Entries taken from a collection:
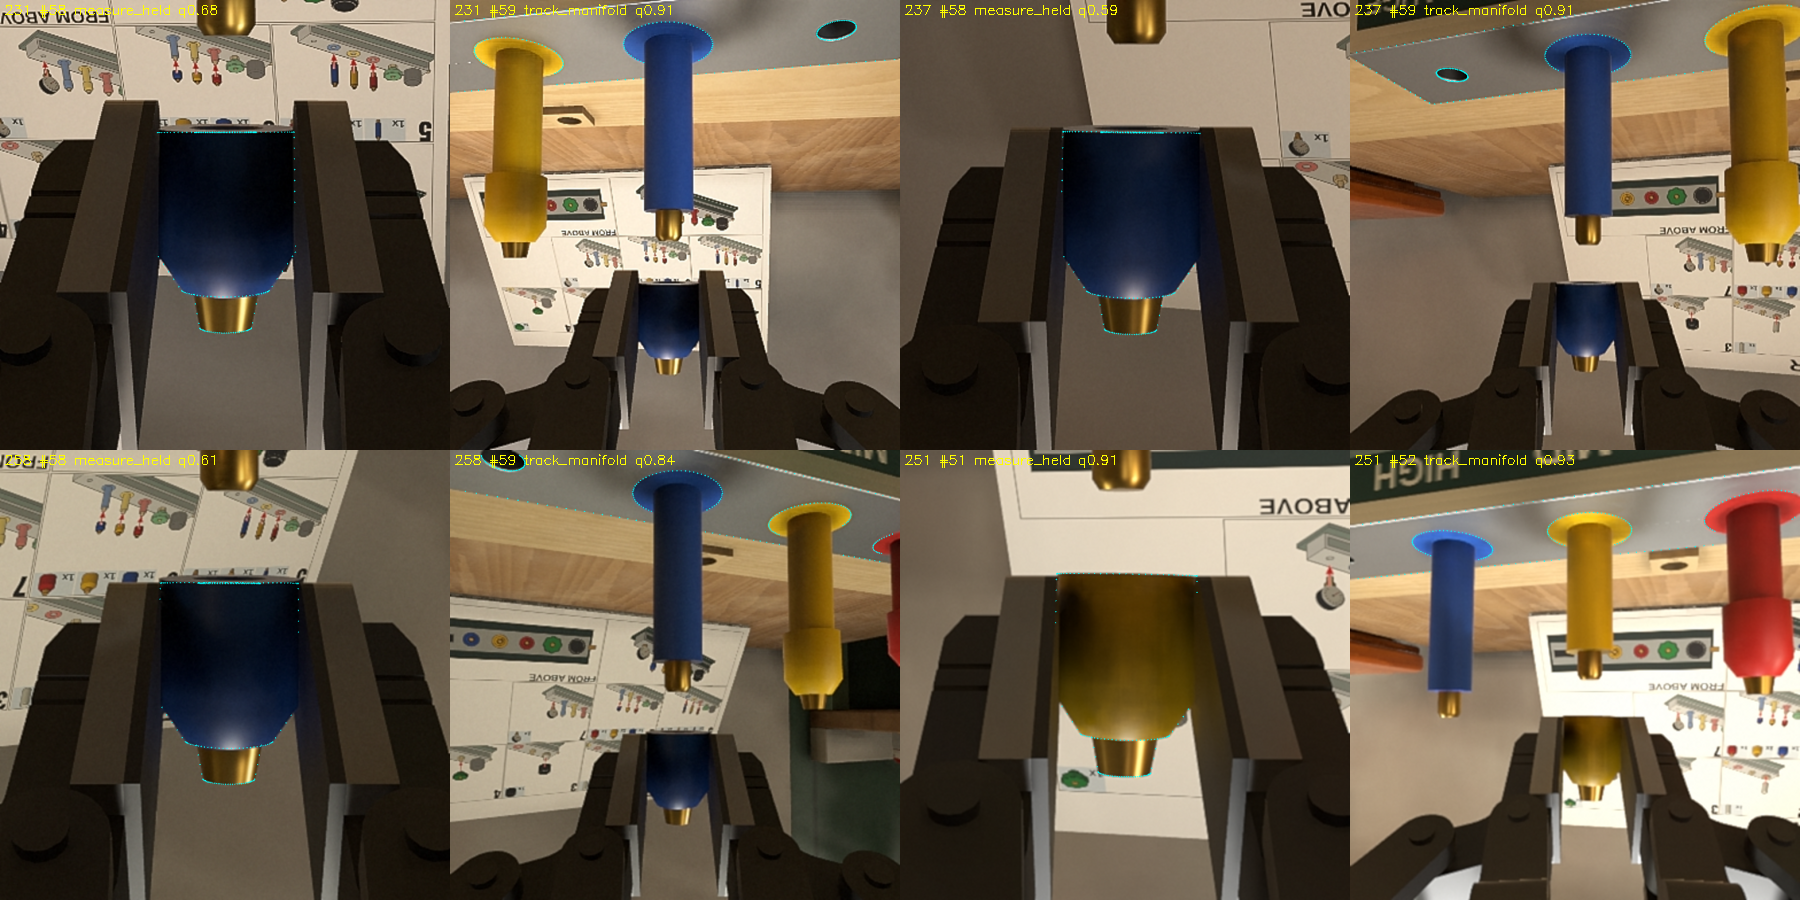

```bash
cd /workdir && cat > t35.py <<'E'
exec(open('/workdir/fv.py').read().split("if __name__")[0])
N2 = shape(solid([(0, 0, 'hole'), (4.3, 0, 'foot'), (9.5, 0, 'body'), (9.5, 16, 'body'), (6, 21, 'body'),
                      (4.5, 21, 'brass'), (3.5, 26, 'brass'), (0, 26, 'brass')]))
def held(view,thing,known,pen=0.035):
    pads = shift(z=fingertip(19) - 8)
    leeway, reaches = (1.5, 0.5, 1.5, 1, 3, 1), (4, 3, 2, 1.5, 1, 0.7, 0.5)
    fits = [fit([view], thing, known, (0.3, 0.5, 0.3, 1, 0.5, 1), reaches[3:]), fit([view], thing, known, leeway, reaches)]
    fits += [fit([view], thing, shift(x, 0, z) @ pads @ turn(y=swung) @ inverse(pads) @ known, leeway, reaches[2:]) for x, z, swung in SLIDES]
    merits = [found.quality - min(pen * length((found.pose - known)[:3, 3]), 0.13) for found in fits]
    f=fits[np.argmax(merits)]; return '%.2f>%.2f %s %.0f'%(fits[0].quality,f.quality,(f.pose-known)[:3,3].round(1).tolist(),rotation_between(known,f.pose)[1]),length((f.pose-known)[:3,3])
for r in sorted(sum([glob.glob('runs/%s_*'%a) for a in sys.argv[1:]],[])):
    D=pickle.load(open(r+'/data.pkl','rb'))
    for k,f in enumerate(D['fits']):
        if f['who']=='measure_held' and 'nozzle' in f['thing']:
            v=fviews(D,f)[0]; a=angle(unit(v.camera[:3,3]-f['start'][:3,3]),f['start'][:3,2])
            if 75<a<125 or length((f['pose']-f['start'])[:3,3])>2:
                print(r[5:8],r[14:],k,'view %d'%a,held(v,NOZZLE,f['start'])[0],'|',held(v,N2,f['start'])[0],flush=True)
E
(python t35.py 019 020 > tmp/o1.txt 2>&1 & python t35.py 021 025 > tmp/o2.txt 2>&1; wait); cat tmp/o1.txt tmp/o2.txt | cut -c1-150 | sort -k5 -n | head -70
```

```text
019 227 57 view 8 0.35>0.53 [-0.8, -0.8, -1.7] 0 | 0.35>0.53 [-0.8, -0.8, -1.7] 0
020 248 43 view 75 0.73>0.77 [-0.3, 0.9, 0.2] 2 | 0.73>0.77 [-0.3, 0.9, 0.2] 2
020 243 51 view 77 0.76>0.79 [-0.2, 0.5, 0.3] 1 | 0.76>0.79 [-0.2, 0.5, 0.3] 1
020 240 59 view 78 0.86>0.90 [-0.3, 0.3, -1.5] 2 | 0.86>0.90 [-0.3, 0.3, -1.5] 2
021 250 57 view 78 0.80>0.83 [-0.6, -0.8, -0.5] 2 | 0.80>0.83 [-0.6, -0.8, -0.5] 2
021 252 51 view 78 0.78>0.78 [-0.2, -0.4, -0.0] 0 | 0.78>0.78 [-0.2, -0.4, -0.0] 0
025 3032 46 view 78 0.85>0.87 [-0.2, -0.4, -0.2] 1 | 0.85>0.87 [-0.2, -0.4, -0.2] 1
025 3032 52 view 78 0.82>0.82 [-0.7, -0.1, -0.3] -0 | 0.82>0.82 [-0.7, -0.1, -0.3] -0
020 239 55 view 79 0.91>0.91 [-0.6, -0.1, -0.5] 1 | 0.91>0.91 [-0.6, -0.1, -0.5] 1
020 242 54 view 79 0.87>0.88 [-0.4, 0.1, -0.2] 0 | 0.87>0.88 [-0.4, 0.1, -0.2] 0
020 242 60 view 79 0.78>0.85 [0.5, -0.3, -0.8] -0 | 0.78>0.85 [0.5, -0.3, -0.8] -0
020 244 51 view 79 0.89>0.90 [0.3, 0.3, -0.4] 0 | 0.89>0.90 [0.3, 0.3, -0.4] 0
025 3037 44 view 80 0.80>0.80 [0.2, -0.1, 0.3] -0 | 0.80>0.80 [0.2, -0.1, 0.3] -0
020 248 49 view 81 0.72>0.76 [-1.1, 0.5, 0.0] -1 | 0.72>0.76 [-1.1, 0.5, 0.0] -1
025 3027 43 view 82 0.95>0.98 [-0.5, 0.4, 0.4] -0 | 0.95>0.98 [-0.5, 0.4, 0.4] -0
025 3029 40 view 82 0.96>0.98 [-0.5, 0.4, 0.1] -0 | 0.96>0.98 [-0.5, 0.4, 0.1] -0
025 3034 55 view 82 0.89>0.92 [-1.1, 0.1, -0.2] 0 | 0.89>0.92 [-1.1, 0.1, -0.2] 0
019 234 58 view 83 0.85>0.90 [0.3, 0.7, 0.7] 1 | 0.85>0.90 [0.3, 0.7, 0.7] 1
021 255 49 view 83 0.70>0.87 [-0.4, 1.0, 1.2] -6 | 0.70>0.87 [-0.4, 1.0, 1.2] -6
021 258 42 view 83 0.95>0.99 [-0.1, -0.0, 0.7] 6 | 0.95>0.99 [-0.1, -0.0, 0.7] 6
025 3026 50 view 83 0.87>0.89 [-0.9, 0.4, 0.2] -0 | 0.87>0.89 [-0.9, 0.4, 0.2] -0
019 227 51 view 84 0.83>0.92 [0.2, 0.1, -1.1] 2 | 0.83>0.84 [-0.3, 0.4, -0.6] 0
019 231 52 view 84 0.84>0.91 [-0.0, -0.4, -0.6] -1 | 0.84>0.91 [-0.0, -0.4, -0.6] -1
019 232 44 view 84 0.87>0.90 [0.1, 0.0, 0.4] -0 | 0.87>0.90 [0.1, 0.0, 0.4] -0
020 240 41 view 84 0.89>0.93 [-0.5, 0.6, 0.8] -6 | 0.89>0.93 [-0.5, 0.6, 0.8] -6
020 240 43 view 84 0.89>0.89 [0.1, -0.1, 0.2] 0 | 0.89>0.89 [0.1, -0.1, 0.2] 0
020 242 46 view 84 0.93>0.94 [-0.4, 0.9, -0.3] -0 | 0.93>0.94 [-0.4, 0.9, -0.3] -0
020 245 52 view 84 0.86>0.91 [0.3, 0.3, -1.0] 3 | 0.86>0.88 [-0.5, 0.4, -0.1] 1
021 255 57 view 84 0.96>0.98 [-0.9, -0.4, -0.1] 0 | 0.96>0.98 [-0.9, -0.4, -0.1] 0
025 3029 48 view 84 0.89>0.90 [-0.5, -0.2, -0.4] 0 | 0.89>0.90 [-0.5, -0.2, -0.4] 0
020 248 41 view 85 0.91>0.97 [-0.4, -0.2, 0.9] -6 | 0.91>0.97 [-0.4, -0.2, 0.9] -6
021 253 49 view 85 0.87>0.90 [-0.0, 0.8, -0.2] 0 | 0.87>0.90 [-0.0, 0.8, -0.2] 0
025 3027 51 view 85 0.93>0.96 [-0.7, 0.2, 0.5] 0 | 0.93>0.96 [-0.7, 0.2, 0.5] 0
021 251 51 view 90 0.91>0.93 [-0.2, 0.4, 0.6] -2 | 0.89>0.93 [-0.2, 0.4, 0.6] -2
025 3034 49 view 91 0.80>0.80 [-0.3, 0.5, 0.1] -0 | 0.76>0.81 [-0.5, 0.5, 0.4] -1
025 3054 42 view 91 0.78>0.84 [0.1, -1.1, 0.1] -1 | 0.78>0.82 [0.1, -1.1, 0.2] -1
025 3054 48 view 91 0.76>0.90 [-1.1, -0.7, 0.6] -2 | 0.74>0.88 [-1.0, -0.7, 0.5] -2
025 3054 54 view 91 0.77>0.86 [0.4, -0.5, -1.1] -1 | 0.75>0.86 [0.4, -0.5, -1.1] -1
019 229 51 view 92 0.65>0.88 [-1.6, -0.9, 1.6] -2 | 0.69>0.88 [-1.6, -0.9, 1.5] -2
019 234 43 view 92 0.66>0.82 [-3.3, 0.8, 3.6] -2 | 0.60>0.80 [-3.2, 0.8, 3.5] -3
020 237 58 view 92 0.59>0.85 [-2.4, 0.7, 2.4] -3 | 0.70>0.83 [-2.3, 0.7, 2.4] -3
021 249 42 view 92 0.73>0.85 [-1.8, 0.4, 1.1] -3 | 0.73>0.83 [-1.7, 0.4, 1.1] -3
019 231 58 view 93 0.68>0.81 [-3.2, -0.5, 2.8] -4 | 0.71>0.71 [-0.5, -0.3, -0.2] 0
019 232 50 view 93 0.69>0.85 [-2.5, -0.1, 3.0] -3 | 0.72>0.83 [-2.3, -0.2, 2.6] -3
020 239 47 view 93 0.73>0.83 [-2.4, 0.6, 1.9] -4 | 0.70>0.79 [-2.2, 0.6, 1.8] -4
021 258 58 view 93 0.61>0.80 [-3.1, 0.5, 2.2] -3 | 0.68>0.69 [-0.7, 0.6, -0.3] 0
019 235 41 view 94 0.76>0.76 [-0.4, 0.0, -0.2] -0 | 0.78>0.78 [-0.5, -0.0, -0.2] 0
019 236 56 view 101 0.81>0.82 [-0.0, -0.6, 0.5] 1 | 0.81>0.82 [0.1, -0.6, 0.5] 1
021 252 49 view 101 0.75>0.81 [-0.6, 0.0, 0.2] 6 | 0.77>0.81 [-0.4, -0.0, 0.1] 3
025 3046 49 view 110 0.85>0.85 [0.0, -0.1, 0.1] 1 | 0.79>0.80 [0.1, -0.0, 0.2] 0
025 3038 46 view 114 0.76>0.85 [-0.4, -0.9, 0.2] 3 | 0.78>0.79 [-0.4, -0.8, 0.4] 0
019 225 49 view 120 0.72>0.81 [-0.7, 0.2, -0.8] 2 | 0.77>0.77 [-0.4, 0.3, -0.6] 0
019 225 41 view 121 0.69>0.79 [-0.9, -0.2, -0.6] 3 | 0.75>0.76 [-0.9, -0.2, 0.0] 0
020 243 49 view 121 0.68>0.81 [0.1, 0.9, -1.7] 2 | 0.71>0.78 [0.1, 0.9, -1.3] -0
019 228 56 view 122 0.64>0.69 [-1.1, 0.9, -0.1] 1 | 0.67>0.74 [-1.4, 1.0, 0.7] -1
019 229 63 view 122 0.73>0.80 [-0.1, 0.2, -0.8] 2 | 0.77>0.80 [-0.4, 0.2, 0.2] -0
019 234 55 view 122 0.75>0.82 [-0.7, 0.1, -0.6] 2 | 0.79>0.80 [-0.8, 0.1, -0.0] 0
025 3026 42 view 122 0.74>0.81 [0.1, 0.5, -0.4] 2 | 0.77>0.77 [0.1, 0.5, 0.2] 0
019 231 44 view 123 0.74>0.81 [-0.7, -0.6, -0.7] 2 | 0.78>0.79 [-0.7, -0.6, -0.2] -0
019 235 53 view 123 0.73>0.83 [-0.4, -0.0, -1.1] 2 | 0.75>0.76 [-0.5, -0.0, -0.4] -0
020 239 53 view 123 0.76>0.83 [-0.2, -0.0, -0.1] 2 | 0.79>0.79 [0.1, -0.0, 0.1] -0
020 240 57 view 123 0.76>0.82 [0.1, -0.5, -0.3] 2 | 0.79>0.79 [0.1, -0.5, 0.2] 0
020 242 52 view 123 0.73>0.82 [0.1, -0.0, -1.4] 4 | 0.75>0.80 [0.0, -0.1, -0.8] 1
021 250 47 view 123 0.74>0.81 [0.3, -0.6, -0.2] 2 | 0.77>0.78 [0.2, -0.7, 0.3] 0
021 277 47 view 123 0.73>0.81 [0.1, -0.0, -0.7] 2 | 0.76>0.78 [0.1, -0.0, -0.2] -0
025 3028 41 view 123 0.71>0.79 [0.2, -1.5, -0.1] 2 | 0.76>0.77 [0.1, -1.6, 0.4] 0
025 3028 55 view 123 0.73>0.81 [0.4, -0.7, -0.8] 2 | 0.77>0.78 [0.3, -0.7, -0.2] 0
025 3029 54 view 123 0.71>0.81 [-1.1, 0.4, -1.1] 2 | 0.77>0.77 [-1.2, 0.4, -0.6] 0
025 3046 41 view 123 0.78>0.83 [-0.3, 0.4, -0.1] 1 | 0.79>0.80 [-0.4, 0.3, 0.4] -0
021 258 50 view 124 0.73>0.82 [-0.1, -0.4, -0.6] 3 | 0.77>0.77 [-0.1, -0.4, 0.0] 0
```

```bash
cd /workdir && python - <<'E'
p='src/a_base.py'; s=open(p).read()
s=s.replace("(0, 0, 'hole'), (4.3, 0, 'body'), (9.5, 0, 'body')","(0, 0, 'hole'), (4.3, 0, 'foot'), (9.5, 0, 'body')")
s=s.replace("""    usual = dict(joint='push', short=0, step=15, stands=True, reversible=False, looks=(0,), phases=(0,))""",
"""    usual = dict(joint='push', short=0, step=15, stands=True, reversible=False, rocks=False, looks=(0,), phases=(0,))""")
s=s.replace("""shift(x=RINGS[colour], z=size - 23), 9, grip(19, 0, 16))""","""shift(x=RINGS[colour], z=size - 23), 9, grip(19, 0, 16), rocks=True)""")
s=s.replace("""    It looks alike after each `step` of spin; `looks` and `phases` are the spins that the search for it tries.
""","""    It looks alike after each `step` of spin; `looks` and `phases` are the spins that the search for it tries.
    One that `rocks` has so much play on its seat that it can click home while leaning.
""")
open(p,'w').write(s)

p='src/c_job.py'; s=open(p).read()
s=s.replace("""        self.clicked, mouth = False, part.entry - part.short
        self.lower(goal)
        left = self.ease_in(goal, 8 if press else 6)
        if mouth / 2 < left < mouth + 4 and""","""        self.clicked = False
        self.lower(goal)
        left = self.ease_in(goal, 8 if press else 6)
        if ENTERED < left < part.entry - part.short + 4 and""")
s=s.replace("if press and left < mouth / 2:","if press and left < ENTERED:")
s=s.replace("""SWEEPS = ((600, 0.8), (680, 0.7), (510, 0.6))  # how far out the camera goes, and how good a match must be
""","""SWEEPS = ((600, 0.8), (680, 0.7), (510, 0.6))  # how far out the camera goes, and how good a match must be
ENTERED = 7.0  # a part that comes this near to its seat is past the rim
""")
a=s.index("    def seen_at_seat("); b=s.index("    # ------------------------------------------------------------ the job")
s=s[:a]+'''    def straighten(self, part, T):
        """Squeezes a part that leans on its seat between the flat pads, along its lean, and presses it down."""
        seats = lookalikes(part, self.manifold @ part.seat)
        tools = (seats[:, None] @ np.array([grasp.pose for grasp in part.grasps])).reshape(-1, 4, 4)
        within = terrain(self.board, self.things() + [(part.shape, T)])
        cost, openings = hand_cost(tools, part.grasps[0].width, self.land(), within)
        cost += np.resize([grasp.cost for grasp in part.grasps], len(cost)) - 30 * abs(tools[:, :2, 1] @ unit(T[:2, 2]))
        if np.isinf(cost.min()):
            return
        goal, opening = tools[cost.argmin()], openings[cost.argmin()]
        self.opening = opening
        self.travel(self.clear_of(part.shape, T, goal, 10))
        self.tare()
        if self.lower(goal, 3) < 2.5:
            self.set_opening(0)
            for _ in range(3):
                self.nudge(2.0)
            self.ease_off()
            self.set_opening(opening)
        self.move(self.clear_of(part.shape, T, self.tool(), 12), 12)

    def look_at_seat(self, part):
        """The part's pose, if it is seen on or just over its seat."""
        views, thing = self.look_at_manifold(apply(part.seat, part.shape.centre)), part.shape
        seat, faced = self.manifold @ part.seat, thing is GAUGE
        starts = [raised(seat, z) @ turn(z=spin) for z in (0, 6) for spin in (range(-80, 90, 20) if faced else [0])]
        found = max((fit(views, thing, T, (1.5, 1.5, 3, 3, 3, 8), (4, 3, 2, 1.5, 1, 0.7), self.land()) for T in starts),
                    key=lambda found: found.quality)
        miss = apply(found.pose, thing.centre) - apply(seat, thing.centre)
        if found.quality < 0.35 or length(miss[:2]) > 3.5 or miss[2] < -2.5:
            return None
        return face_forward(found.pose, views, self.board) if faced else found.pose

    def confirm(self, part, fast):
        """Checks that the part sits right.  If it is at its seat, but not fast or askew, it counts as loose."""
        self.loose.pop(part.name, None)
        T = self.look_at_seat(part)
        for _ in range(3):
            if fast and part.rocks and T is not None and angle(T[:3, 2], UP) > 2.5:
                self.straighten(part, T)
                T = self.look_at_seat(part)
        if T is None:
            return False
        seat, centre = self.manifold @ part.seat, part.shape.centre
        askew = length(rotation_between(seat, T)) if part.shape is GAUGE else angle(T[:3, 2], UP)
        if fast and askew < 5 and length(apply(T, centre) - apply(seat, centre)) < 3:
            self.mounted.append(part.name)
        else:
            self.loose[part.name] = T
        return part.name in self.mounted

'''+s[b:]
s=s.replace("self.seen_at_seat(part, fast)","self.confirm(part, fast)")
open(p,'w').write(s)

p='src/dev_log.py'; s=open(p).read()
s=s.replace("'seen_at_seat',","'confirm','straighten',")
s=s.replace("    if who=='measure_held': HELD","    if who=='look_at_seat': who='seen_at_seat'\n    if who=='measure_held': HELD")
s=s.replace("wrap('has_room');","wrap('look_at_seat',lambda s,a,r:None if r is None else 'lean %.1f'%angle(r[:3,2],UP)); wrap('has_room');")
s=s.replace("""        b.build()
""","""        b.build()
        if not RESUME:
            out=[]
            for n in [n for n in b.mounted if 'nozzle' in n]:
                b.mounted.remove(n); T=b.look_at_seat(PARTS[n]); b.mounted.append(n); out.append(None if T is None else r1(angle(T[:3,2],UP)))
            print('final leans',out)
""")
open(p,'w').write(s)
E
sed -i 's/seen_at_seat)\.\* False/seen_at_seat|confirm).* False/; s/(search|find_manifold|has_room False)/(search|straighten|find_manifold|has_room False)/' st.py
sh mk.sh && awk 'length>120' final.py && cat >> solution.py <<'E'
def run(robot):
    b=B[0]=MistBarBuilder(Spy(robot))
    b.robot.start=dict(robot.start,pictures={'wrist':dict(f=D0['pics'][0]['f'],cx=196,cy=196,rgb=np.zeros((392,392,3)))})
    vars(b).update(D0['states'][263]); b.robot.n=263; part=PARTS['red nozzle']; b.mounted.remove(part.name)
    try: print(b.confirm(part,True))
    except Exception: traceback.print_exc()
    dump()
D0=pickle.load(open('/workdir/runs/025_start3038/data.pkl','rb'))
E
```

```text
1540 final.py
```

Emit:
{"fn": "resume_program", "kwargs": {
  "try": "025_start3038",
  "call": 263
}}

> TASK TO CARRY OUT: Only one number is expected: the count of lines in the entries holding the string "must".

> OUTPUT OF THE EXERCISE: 2